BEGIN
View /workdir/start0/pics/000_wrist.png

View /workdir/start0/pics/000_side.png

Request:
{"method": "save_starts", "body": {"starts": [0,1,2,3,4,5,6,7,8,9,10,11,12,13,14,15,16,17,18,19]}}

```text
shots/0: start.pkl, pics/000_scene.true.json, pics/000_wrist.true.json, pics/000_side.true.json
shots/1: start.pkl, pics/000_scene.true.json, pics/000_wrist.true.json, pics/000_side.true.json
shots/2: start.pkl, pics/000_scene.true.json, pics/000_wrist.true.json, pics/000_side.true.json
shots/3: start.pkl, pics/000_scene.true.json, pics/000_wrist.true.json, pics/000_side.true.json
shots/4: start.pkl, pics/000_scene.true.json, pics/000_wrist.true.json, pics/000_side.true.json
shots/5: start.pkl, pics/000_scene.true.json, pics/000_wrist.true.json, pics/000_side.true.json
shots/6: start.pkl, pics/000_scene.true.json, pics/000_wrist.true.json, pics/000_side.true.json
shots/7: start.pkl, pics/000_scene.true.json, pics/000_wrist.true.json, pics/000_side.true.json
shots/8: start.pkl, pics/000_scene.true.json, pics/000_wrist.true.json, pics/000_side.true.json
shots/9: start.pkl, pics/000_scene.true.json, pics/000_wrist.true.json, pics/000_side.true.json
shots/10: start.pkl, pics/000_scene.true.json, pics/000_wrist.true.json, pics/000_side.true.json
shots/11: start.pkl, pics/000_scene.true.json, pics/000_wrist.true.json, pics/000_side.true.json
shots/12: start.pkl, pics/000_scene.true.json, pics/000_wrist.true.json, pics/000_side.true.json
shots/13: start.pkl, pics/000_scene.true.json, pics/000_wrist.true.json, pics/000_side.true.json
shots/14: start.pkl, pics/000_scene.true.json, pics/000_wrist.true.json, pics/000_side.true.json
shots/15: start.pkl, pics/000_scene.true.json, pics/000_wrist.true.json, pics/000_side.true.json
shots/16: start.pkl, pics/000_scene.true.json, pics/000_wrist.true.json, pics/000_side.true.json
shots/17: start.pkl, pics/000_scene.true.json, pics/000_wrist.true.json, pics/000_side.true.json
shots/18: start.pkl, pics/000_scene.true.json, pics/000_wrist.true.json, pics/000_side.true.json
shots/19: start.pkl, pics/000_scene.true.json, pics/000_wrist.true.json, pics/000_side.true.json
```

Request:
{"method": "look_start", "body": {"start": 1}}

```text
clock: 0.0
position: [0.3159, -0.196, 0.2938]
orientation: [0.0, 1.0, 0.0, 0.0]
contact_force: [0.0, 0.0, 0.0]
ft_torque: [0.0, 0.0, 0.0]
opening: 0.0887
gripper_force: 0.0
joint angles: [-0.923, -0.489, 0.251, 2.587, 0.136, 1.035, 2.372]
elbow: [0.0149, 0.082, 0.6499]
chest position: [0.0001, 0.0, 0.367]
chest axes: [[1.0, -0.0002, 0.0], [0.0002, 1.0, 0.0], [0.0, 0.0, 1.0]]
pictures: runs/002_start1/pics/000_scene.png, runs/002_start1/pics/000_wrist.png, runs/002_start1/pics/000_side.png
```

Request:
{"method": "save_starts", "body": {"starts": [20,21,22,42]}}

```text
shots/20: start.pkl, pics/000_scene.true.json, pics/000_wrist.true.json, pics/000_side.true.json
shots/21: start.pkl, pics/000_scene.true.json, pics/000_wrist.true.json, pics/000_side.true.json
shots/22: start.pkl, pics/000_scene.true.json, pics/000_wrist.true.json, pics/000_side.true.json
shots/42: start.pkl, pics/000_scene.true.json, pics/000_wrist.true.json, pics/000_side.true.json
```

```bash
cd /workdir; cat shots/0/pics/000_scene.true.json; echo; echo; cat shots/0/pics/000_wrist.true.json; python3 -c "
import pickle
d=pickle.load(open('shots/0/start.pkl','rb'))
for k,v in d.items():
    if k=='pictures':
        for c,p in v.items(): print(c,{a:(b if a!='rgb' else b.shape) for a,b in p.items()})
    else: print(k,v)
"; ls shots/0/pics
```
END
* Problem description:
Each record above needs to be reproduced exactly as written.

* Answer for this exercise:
View /workdir/start0/pics/000_wrist.png

View /workdir/start0/pics/000_side.png

Request:
{"method": "save_starts", "body": {"starts": [0,1,2,3,4,5,6,7,8,9,10,11,12,13,14,15,16,17,18,19]}}

```text
shots/0: start.pkl, pics/000_scene.true.json, pics/000_wrist.true.json, pics/000_side.true.json
shots/1: start.pkl, pics/000_scene.true.json, pics/000_wrist.true.json, pics/000_side.true.json
shots/2: start.pkl, pics/000_scene.true.json, pics/000_wrist.true.json, pics/000_side.true.json
shots/3: start.pkl, pics/000_scene.true.json, pics/000_wrist.true.json, pics/000_side.true.json
shots/4: start.pkl, pics/000_scene.true.json, pics/000_wrist.true.json, pics/000_side.true.json
shots/5: start.pkl, pics/000_scene.true.json, pics/000_wrist.true.json, pics/000_side.true.json
shots/6: start.pkl, pics/000_scene.true.json, pics/000_wrist.true.json, pics/000_side.true.json
shots/7: start.pkl, pics/000_scene.true.json, pics/000_wrist.true.json, pics/000_side.true.json
shots/8: start.pkl, pics/000_scene.true.json, pics/000_wrist.true.json, pics/000_side.true.json
shots/9: start.pkl, pics/000_scene.true.json, pics/000_wrist.true.json, pics/000_side.true.json
shots/10: start.pkl, pics/000_scene.true.json, pics/000_wrist.true.json, pics/000_side.true.json
shots/11: start.pkl, pics/000_scene.true.json, pics/000_wrist.true.json, pics/000_side.true.json
shots/12: start.pkl, pics/000_scene.true.json, pics/000_wrist.true.json, pics/000_side.true.json
shots/13: start.pkl, pics/000_scene.true.json, pics/000_wrist.true.json, pics/000_side.true.json
shots/14: start.pkl, pics/000_scene.true.json, pics/000_wrist.true.json, pics/000_side.true.json
shots/15: start.pkl, pics/000_scene.true.json, pics/000_wrist.true.json, pics/000_side.true.json
shots/16: start.pkl, pics/000_scene.true.json, pics/000_wrist.true.json, pics/000_side.true.json
shots/17: start.pkl, pics/000_scene.true.json, pics/000_wrist.true.json, pics/000_side.true.json
shots/18: start.pkl, pics/000_scene.true.json, pics/000_wrist.true.json, pics/000_side.true.json
shots/19: start.pkl, pics/000_scene.true.json, pics/000_wrist.true.json, pics/000_side.true.json
```

Request:
{"method": "look_start", "body": {"start": 1}}

```text
clock: 0.0
position: [0.3159, -0.196, 0.2938]
orientation: [0.0, 1.0, 0.0, 0.0]
contact_force: [0.0, 0.0, 0.0]
ft_torque: [0.0, 0.0, 0.0]
opening: 0.0887
gripper_force: 0.0
joint angles: [-0.923, -0.489, 0.251, 2.587, 0.136, 1.035, 2.372]
elbow: [0.0149, 0.082, 0.6499]
chest position: [0.0001, 0.0, 0.367]
chest axes: [[1.0, -0.0002, 0.0], [0.0002, 1.0, 0.0], [0.0, 0.0, 1.0]]
pictures: runs/002_start1/pics/000_scene.png, runs/002_start1/pics/000_wrist.png, runs/002_start1/pics/000_side.png
```

Request:
{"method": "save_starts", "body": {"starts": [20,21,22,42]}}

```text
shots/20: start.pkl, pics/000_scene.true.json, pics/000_wrist.true.json, pics/000_side.true.json
shots/21: start.pkl, pics/000_scene.true.json, pics/000_wrist.true.json, pics/000_side.true.json
shots/22: start.pkl, pics/000_scene.true.json, pics/000_wrist.true.json, pics/000_side.true.json
shots/42: start.pkl, pics/000_scene.true.json, pics/000_wrist.true.json, pics/000_side.true.json
```

```bash
cd /workdir; cat shots/0/pics/000_scene.true.json; echo; echo; cat shots/0/pics/000_wrist.true.json; python3 -c "
import pickle
d=pickle.load(open('shots/0/start.pkl','rb'))
for k,v in d.items():
    if k=='pictures':
        for c,p in v.items(): print(c,{a:(b if a!='rgb' else b.shape) for a,b in p.items()})
    else: print(k,v)
"; ls shots/0/pics
```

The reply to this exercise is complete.